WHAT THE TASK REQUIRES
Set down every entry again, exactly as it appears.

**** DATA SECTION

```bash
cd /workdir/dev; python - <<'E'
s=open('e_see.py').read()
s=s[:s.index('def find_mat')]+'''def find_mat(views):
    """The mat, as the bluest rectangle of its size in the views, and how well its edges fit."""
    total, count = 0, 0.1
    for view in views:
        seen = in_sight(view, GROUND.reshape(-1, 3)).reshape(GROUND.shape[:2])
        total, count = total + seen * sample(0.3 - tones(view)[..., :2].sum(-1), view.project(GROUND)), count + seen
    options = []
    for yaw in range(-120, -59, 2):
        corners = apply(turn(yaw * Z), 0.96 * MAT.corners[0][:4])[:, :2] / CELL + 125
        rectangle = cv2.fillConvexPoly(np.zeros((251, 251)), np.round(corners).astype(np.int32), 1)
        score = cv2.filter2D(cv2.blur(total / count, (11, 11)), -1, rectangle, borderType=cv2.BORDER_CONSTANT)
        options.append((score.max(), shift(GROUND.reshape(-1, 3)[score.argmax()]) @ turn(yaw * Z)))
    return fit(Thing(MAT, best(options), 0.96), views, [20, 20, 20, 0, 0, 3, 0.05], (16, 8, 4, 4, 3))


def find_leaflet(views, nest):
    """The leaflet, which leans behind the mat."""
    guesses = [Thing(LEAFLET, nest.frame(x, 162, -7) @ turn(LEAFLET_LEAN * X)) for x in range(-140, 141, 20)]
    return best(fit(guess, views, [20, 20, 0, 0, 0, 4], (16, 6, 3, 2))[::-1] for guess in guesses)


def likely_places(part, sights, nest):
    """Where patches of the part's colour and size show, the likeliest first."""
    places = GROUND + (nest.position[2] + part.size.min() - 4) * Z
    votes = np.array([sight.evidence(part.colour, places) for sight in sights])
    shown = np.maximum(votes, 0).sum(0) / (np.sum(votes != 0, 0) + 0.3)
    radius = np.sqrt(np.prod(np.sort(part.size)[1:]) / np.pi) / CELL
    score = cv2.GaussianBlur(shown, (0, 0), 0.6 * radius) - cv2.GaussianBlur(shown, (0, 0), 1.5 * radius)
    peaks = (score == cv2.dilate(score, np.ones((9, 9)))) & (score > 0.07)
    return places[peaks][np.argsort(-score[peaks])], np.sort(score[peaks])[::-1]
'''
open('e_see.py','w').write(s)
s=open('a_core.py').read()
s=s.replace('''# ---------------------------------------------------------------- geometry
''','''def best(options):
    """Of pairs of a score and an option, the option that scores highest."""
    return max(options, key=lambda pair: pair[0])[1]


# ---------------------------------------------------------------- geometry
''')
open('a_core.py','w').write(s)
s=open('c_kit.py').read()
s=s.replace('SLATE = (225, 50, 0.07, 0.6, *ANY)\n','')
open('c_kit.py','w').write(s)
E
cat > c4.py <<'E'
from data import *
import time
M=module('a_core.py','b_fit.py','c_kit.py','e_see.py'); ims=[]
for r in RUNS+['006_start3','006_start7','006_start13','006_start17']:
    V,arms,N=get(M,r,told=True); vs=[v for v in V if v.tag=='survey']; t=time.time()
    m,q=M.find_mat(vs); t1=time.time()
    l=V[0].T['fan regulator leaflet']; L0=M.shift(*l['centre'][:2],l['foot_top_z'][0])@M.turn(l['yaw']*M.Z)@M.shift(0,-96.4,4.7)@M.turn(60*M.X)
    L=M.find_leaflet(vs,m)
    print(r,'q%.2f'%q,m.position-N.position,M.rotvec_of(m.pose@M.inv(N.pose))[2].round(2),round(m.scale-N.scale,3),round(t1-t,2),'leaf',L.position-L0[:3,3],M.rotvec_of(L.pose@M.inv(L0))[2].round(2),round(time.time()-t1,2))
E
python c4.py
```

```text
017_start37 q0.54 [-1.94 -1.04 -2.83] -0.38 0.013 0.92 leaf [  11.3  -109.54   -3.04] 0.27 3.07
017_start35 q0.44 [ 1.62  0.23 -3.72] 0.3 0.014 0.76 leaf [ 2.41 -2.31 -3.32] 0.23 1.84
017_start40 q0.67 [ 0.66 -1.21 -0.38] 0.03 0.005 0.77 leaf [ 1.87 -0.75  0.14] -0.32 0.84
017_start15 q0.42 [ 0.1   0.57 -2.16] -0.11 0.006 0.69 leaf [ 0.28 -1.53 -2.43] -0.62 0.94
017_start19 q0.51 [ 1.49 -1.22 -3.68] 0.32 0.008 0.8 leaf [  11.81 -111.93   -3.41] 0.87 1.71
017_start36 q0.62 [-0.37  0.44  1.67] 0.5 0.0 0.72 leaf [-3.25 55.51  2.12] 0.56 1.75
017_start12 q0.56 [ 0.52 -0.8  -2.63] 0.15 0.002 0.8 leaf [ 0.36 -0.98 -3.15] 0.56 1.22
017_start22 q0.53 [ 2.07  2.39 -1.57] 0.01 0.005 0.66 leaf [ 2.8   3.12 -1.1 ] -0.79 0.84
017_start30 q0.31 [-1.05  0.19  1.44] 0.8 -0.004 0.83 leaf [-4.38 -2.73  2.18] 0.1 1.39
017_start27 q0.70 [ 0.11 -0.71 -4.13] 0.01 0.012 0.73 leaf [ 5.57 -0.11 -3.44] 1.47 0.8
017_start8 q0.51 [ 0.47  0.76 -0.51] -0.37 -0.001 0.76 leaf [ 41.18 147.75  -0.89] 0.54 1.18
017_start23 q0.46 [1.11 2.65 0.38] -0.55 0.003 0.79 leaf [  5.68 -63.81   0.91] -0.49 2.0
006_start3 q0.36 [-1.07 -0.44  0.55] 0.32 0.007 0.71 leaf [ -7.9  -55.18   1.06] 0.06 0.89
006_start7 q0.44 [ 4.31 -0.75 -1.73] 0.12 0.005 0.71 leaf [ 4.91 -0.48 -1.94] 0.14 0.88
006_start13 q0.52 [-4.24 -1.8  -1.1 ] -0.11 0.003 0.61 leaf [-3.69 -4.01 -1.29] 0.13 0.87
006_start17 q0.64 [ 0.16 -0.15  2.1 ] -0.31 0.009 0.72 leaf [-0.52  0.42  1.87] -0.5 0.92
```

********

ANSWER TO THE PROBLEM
```bash
cd /workdir/dev; python - <<'E'
s=open('e_see.py').read()
s=s[:s.index('def find_mat')]+'''def find_mat(views):
    """The mat, as the bluest rectangle of its size in the views, and how well its edges fit."""
    total, count = 0, 0.1
    for view in views:
        seen = in_sight(view, GROUND.reshape(-1, 3)).reshape(GROUND.shape[:2])
        total, count = total + seen * sample(0.3 - tones(view)[..., :2].sum(-1), view.project(GROUND)), count + seen
    options = []
    for yaw in range(-120, -59, 2):
        corners = apply(turn(yaw * Z), 0.96 * MAT.corners[0][:4])[:, :2] / CELL + 125
        rectangle = cv2.fillConvexPoly(np.zeros((251, 251)), np.round(corners).astype(np.int32), 1)
        score = cv2.filter2D(cv2.blur(total / count, (11, 11)), -1, rectangle, borderType=cv2.BORDER_CONSTANT)
        options.append((score.max(), shift(GROUND.reshape(-1, 3)[score.argmax()]) @ turn(yaw * Z)))
    return fit(Thing(MAT, best(options), 0.96), views, [20, 20, 20, 0, 0, 3, 0.05], (16, 8, 4, 4, 3))


def find_leaflet(views, nest):
    """The leaflet, which leans behind the mat."""
    guesses = [Thing(LEAFLET, nest.frame(x, 162, -7) @ turn(LEAFLET_LEAN * X)) for x in range(-140, 141, 20)]
    return best(fit(guess, views, [20, 20, 0, 0, 0, 4], (16, 6, 3, 2))[::-1] for guess in guesses)


def likely_places(part, sights, nest):
    """Where patches of the part's colour and size show, the likeliest first."""
    places = GROUND + (nest.position[2] + part.size.min() - 4) * Z
    votes = np.array([sight.evidence(part.colour, places) for sight in sights])
    shown = np.maximum(votes, 0).sum(0) / (np.sum(votes != 0, 0) + 0.3)
    radius = np.sqrt(np.prod(np.sort(part.size)[1:]) / np.pi) / CELL
    score = cv2.GaussianBlur(shown, (0, 0), 0.6 * radius) - cv2.GaussianBlur(shown, (0, 0), 1.5 * radius)
    peaks = (score == cv2.dilate(score, np.ones((9, 9)))) & (score > 0.07)
    return places[peaks][np.argsort(-score[peaks])], np.sort(score[peaks])[::-1]
'''
open('e_see.py','w').write(s)
s=open('a_core.py').read()
s=s.replace('''# ---------------------------------------------------------------- geometry
''','''def best(options):
    """Of pairs of a score and an option, the option that scores highest."""
    return max(options, key=lambda pair: pair[0])[1]


# ---------------------------------------------------------------- geometry
''')
open('a_core.py','w').write(s)
s=open('c_kit.py').read()
s=s.replace('SLATE = (225, 50, 0.07, 0.6, *ANY)\n','')
open('c_kit.py','w').write(s)
E
cat > c4.py <<'E'
from data import *
import time
M=module('a_core.py','b_fit.py','c_kit.py','e_see.py'); ims=[]
for r in RUNS+['006_start3','006_start7','006_start13','006_start17']:
    V,arms,N=get(M,r,told=True); vs=[v for v in V if v.tag=='survey']; t=time.time()
    m,q=M.find_mat(vs); t1=time.time()
    l=V[0].T['fan regulator leaflet']; L0=M.shift(*l['centre'][:2],l['foot_top_z'][0])@M.turn(l['yaw']*M.Z)@M.shift(0,-96.4,4.7)@M.turn(60*M.X)
    L=M.find_leaflet(vs,m)
    print(r,'q%.2f'%q,m.position-N.position,M.rotvec_of(m.pose@M.inv(N.pose))[2].round(2),round(m.scale-N.scale,3),round(t1-t,2),'leaf',L.position-L0[:3,3],M.rotvec_of(L.pose@M.inv(L0))[2].round(2),round(time.time()-t1,2))
E
python c4.py
```

```text
017_start37 q0.54 [-1.94 -1.04 -2.83] -0.38 0.013 0.92 leaf [  11.3  -109.54   -3.04] 0.27 3.07
017_start35 q0.44 [ 1.62  0.23 -3.72] 0.3 0.014 0.76 leaf [ 2.41 -2.31 -3.32] 0.23 1.84
017_start40 q0.67 [ 0.66 -1.21 -0.38] 0.03 0.005 0.77 leaf [ 1.87 -0.75  0.14] -0.32 0.84
017_start15 q0.42 [ 0.1   0.57 -2.16] -0.11 0.006 0.69 leaf [ 0.28 -1.53 -2.43] -0.62 0.94
017_start19 q0.51 [ 1.49 -1.22 -3.68] 0.32 0.008 0.8 leaf [  11.81 -111.93   -3.41] 0.87 1.71
017_start36 q0.62 [-0.37  0.44  1.67] 0.5 0.0 0.72 leaf [-3.25 55.51  2.12] 0.56 1.75
017_start12 q0.56 [ 0.52 -0.8  -2.63] 0.15 0.002 0.8 leaf [ 0.36 -0.98 -3.15] 0.56 1.22
017_start22 q0.53 [ 2.07  2.39 -1.57] 0.01 0.005 0.66 leaf [ 2.8   3.12 -1.1 ] -0.79 0.84
017_start30 q0.31 [-1.05  0.19  1.44] 0.8 -0.004 0.83 leaf [-4.38 -2.73  2.18] 0.1 1.39
017_start27 q0.70 [ 0.11 -0.71 -4.13] 0.01 0.012 0.73 leaf [ 5.57 -0.11 -3.44] 1.47 0.8
017_start8 q0.51 [ 0.47  0.76 -0.51] -0.37 -0.001 0.76 leaf [ 41.18 147.75  -0.89] 0.54 1.18
017_start23 q0.46 [1.11 2.65 0.38] -0.55 0.003 0.79 leaf [  5.68 -63.81   0.91] -0.49 2.0
006_start3 q0.36 [-1.07 -0.44  0.55] 0.32 0.007 0.71 leaf [ -7.9  -55.18   1.06] 0.06 0.89
006_start7 q0.44 [ 4.31 -0.75 -1.73] 0.12 0.005 0.71 leaf [ 4.91 -0.48 -1.94] 0.14 0.88
006_start13 q0.52 [-4.24 -1.8  -1.1 ] -0.11 0.003 0.61 leaf [-3.69 -4.01 -1.29] 0.13 0.87
006_start17 q0.64 [ 0.16 -0.15  2.1 ] -0.31 0.009 0.72 leaf [-0.52  0.42  1.87] -0.5 0.92
```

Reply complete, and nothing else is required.